Grâce au cube, elle avait une vue d’ensemble qui lui procurait une certaine jubilation, mais en redescendant, l’angoisse d’abandonner le jungle gym l’étreignit.
— Vous êtes cinglée et je ne manquerai pas d’informer la commission de cet incident, lui lança Kurt Beyer avec une satisfaction perverse mal dissimulée.
— Je n’en doute pas une seconde, ricana-t-elle en rechaussant avec difficulté ses escarpins. N’oublie pas mon secret Barney, à bientôt.
Le garçon resta le nez plongé dans son dessin et elle eut un pincement au cœur en constatant qu’il l’ignorait.

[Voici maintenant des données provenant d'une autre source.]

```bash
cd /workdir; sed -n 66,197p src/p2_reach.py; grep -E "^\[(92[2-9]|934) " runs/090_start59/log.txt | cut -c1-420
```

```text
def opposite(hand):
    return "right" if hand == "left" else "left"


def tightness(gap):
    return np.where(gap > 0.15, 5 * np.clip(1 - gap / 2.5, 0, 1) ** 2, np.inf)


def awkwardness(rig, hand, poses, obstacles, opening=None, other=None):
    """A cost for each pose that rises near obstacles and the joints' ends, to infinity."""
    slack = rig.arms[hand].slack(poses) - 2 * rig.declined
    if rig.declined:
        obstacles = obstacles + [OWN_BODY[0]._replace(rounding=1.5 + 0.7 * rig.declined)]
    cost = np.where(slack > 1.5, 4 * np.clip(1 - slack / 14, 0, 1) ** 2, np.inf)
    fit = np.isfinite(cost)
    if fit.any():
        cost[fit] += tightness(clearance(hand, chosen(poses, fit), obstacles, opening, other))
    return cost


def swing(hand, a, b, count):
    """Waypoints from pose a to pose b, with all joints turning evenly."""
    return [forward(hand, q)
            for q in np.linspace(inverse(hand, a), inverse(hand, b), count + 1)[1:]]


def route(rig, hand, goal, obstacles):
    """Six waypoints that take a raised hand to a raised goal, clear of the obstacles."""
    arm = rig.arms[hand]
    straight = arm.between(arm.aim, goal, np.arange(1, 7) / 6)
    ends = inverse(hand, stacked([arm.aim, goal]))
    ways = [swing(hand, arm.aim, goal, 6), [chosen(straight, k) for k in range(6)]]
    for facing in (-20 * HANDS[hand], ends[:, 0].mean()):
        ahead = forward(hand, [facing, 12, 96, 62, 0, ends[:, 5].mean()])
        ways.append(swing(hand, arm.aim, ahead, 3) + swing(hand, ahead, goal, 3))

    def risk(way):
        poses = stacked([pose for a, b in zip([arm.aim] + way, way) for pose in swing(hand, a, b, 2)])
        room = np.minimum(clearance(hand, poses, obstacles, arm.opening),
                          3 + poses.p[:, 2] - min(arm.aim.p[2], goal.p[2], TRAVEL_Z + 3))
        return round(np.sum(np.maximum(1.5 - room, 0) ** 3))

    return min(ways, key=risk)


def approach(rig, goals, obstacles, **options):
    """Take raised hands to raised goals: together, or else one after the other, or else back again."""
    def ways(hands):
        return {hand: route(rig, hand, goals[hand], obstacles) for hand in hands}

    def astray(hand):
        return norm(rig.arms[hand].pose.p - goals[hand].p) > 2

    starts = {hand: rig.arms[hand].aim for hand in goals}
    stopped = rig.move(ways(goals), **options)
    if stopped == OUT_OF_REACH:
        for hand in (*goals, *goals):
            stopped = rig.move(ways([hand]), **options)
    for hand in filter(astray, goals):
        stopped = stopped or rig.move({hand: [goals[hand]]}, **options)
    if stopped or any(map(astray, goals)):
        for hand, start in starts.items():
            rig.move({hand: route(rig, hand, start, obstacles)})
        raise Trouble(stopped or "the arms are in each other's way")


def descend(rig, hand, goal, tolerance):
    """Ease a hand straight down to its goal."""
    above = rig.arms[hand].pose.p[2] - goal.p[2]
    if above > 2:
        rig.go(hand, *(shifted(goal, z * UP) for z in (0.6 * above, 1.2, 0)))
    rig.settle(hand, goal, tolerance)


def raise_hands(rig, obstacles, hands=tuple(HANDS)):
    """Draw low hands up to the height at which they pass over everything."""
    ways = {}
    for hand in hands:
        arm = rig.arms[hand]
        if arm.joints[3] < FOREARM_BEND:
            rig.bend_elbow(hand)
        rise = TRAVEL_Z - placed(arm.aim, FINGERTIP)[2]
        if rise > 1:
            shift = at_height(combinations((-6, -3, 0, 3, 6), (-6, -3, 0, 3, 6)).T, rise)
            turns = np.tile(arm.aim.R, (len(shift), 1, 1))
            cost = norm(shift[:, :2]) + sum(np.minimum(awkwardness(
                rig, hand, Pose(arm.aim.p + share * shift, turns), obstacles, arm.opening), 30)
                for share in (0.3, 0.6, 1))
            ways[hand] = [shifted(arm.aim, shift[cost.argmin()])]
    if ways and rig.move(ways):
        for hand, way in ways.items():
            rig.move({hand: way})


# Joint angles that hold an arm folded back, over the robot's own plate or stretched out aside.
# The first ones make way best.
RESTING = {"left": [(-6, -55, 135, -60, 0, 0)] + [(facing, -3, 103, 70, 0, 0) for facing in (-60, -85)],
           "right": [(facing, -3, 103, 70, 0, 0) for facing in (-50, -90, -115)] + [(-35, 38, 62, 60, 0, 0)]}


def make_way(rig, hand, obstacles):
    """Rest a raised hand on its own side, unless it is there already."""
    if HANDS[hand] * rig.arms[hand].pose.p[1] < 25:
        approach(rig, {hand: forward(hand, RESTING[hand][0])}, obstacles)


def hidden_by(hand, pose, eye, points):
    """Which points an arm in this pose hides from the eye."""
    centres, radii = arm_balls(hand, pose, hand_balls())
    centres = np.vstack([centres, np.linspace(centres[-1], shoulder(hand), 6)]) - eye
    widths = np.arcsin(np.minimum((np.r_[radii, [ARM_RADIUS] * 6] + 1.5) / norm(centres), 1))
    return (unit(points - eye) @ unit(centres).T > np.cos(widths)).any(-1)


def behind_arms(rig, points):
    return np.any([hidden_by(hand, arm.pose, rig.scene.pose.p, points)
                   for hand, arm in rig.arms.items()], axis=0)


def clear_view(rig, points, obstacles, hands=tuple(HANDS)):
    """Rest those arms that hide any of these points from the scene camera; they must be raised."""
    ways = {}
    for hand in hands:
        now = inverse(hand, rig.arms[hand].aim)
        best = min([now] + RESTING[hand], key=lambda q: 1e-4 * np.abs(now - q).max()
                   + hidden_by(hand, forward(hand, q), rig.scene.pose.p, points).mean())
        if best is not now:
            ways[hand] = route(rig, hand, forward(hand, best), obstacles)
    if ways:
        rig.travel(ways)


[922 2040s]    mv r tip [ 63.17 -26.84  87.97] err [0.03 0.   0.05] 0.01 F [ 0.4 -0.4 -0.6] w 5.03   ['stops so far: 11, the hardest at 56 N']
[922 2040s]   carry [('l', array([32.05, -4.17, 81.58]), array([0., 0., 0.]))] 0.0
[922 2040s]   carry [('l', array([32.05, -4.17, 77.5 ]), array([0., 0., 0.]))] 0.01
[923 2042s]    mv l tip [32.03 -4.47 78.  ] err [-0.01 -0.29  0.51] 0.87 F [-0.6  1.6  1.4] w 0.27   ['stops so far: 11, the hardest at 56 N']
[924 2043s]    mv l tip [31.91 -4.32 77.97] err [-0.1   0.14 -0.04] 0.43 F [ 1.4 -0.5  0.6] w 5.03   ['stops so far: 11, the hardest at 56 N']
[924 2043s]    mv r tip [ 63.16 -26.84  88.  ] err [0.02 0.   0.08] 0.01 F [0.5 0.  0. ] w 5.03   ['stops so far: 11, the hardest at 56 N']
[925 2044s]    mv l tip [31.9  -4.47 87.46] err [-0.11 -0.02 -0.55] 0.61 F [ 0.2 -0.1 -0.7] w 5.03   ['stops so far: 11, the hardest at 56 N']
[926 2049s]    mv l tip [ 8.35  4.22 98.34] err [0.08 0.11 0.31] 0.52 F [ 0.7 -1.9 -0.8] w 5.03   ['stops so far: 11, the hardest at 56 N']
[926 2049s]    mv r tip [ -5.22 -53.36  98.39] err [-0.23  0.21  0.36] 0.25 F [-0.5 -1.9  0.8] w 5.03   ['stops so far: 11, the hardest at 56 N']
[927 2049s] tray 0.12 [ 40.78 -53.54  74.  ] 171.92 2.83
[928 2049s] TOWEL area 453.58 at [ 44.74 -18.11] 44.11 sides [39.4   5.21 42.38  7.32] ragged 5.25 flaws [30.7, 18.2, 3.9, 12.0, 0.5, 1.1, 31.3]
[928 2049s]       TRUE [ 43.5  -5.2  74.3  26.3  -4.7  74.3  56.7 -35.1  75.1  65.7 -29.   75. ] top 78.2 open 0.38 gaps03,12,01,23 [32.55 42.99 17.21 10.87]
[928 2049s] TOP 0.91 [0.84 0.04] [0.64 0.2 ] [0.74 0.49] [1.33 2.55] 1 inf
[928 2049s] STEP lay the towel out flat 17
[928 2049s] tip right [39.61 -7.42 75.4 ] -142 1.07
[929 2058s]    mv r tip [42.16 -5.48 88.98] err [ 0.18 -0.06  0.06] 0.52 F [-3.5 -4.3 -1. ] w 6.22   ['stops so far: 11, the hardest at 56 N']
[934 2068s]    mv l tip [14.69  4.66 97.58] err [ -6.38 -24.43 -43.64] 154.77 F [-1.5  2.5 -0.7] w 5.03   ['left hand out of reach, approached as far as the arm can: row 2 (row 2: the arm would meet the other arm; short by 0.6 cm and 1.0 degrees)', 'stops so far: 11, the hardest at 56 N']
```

À l’extérieur de l’institut Sylvander, elle eut envie de fondre en larmes. Elle s’assit sur un trottoir et retira ses chaussures trop étroites qui lui comprimaient les orteils. Sa conduite avec Barney Gewehr avait été maladroite et peu professionnelle. Elle se sentait ridicule et avait la certitude qu’elle serait bientôt écartée de la commission. Comment avait-elle pu s’imaginer qu’il accepterait d’être arraché à son environnement ? Elle qui avait vu tant de mottrons se comporter comme des chats sauvages devenus fous lorsque leur routine était perturbée.
Pour Lila Yacoub, l’ascension de cet énorme cube avait représenté une brève explosion psychoaffective. Elle s’était balancée dangereusement au-dessus du vide, demeurant dans la crainte de dégringoler, mais elle avait compris le sentiment de sécurité que Barney pouvait éprouver sur sa montagne métallique. « Au fond, songea-t-elle, peut-être avons-nous tous besoin de notre jungle gym. » Puis elle enfila ses douloureux talons aiguilles et reprit sa marche en retenant ses larmes… comme une grande personne bien comme il faut.